I asked him to come and see me, and this led to a lasting and ever-deepening friendship, now sadly brought to an abrupt end. There were no signs of his depressive illness by then, and neither of us ever mentioned it, but he was now suffering from Parkinson’s Disease (PD). We met virtually every week for six years, and shared our love for Handel’s operas and for concertos by many other composers. We went to concerts in the Cathedral, and at the Royal Albert Hall, in London, and to the annual dinners of the Norwich Gilbert & Sullivan Society, as well as sharing many good dinners and glasses of good red wine. I was able to offer him some support with his PD, and he was of immense help to me, as I struggled to care for my wife, of whom he was very fond, as her own incurable disease progressed.
Meanwhile, he had 14 publications in ATLA between 2013 and 2018, for 8 of which I was his co-author. We worked together on a number of old and new projects, including the safety of electronic cigarettes (ResearchGate records 5,636 reads for our review, published in 2015). We had no arguments or disputes, as we had total confidence in each other. Bob was a mine of knowledge and information, with a very wide compass and great skill and determination in tracing details we needed to know.
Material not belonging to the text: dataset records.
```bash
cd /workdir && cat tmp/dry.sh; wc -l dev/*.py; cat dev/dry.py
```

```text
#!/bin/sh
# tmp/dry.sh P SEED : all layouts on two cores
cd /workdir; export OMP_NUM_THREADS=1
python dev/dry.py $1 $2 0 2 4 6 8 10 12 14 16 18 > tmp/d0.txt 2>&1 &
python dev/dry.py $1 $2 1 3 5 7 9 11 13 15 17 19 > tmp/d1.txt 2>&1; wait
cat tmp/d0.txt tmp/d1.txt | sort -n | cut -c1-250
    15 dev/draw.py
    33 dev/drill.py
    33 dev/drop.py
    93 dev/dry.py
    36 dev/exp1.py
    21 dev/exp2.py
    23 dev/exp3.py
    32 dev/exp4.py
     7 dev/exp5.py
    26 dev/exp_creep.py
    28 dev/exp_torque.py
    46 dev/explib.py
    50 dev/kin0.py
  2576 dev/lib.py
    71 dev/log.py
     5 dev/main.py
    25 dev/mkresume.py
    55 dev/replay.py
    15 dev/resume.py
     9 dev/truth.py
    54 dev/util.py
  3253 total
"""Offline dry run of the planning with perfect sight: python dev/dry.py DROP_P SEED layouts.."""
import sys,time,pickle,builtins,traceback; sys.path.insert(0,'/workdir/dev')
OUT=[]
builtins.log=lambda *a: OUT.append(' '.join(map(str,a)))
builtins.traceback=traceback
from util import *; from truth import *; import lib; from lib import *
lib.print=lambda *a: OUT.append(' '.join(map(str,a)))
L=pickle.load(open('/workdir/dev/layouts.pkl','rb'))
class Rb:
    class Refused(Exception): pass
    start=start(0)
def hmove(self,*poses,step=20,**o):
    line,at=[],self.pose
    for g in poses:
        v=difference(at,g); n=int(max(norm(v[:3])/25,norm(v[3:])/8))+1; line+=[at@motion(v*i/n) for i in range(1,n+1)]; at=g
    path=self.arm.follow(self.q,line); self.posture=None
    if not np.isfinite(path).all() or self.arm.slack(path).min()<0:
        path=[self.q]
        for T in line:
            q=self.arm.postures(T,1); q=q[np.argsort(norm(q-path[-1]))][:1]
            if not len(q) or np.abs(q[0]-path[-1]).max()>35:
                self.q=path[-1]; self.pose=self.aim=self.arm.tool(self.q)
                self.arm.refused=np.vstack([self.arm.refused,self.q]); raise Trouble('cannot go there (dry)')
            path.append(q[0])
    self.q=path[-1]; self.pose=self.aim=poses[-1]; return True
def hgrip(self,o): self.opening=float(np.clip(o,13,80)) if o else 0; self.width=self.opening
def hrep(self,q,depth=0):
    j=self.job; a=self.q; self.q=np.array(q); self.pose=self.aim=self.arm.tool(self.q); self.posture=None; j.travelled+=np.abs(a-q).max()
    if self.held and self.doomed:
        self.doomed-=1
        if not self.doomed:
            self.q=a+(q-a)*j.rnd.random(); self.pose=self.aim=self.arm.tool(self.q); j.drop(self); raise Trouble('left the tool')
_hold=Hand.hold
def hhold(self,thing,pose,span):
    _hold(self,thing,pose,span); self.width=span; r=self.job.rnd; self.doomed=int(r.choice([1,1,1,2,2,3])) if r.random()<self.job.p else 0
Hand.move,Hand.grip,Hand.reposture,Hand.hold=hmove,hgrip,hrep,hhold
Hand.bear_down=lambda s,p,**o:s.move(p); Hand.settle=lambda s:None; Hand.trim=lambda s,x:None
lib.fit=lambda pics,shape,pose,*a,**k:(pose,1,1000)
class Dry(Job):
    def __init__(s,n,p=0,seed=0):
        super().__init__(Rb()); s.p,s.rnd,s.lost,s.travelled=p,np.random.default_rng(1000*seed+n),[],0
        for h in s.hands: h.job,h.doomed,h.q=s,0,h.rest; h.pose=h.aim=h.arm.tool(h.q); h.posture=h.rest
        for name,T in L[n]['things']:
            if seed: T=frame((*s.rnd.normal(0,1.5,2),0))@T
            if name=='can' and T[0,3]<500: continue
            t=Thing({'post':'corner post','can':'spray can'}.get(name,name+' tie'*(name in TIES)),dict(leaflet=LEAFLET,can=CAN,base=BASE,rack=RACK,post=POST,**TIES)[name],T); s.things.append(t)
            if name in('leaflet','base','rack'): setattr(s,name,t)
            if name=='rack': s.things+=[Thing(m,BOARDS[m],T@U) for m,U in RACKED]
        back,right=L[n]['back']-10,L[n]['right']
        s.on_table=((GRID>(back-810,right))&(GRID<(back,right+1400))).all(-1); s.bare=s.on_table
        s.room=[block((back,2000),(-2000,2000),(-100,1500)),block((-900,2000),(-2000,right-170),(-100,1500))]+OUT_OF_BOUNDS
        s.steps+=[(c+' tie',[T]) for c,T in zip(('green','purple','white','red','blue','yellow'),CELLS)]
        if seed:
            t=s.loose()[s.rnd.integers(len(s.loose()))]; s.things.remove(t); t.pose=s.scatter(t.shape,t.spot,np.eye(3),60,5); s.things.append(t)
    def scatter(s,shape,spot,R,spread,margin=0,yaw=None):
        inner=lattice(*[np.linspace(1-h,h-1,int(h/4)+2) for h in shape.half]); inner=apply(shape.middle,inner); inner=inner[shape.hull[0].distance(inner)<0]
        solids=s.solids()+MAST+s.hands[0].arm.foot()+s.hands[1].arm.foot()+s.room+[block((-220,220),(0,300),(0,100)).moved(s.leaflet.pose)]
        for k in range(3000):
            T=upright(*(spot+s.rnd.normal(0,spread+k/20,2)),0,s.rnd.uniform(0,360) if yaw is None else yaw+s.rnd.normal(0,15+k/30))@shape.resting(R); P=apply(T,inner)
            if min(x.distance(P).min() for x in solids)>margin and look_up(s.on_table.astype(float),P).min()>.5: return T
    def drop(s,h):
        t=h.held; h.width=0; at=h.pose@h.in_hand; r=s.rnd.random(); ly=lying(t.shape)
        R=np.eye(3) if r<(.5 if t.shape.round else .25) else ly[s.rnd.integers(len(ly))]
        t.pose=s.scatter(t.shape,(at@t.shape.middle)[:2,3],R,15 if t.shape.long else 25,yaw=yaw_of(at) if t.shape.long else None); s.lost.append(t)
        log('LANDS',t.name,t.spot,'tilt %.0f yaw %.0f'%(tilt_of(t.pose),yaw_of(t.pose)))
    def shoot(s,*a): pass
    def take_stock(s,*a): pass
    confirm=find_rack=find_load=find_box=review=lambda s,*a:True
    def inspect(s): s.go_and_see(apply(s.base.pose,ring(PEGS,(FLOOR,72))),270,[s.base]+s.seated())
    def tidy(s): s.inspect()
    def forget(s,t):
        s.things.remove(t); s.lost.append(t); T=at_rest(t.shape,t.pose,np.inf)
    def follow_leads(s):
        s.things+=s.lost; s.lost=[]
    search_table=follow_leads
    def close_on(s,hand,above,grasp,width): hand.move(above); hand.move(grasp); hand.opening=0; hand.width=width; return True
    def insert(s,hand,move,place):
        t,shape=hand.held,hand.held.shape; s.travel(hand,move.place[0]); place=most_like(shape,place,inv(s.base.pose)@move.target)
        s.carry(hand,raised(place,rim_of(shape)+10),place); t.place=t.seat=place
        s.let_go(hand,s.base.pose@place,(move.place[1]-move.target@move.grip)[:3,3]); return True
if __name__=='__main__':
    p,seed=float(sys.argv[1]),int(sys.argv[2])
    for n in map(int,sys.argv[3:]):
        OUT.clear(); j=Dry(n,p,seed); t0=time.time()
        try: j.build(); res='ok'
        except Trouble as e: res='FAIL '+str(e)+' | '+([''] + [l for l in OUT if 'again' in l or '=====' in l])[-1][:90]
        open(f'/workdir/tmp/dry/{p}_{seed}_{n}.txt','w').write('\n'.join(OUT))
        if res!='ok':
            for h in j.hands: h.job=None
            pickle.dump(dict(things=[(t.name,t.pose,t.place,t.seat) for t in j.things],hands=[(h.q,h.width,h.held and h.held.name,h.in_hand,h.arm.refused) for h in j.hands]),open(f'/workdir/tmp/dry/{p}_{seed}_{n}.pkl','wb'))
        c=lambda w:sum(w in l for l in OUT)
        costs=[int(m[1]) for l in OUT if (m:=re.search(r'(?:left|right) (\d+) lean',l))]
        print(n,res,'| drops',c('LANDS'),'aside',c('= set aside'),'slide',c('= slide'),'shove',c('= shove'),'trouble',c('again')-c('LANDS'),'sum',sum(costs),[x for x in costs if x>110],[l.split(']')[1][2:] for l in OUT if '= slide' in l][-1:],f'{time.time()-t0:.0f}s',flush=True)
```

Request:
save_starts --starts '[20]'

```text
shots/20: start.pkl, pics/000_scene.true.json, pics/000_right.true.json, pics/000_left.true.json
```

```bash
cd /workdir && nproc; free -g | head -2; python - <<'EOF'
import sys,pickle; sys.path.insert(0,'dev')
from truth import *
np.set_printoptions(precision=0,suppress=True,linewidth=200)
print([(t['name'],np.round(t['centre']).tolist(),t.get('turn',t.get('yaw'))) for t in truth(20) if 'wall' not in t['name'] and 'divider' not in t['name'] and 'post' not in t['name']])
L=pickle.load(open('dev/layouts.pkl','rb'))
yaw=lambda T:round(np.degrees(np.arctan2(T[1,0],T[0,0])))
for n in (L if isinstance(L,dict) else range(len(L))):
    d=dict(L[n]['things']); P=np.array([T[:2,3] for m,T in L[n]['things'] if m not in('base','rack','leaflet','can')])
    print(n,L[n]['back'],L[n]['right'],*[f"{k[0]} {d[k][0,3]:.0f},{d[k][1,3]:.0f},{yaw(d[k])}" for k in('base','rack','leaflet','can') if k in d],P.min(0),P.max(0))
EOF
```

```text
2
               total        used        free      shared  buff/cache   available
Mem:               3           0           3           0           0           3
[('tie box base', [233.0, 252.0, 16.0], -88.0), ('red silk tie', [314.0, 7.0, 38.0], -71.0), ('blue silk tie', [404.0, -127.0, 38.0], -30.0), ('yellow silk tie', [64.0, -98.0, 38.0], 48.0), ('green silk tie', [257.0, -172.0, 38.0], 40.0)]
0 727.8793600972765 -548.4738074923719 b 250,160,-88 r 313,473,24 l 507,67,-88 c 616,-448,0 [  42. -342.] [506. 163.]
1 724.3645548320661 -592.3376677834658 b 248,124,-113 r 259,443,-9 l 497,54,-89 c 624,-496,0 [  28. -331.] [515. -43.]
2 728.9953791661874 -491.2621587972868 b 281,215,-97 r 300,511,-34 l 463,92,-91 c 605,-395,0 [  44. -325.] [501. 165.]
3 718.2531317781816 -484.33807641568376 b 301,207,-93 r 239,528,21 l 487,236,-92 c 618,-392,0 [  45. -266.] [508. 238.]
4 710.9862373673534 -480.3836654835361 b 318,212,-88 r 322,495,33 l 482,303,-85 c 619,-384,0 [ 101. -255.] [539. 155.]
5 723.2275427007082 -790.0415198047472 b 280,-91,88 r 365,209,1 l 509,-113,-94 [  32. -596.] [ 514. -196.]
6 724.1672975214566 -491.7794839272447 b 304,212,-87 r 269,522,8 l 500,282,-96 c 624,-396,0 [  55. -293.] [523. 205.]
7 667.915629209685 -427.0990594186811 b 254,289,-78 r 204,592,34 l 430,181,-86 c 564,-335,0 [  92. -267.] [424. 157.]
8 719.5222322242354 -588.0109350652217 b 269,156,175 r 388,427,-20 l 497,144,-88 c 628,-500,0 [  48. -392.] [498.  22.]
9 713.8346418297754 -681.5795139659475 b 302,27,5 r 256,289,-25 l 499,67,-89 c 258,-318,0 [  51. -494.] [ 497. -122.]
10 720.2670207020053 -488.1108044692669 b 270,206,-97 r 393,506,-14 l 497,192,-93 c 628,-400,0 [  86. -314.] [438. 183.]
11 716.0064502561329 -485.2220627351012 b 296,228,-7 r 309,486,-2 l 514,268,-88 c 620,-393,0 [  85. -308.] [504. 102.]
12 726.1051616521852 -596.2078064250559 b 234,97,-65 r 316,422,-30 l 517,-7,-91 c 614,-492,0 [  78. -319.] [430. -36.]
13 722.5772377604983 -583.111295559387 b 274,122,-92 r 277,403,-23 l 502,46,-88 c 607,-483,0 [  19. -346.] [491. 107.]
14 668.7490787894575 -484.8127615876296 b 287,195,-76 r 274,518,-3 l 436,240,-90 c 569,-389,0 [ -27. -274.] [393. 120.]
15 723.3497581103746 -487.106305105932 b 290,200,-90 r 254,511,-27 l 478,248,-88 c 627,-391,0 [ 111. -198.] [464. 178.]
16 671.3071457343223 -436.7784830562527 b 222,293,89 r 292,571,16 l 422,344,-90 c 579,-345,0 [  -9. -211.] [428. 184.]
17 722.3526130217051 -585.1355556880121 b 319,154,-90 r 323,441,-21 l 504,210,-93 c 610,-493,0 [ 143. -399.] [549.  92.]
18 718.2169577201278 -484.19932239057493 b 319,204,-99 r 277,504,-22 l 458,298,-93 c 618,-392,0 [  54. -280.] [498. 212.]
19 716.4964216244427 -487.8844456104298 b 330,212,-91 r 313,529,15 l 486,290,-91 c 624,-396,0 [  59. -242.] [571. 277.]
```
My house in The Close was ideal for small scientific meetings, and we had in-depth discussions with Rodger Curren (IIVS) and Maria Gaca (British American Tobacco) on the safety of new smoking materials, with Jarrod Bailey and Katy Taylor (Cruelty Free International) on the testing of new drugs without using animals, and with Andrew Worth to plan one of our greatest achievements, the publication of The History of Alternative Test Methods in Toxicology (Academic Press, 2019).
We had many plans for new initiatives, but COVID-19 intervened. Bob had to go into full-time residential care in January 2020, and we had to continue to interact together via e-mail. We had been longing for the opportunity to meet again, but that cannot happen now. I am left with warm memories.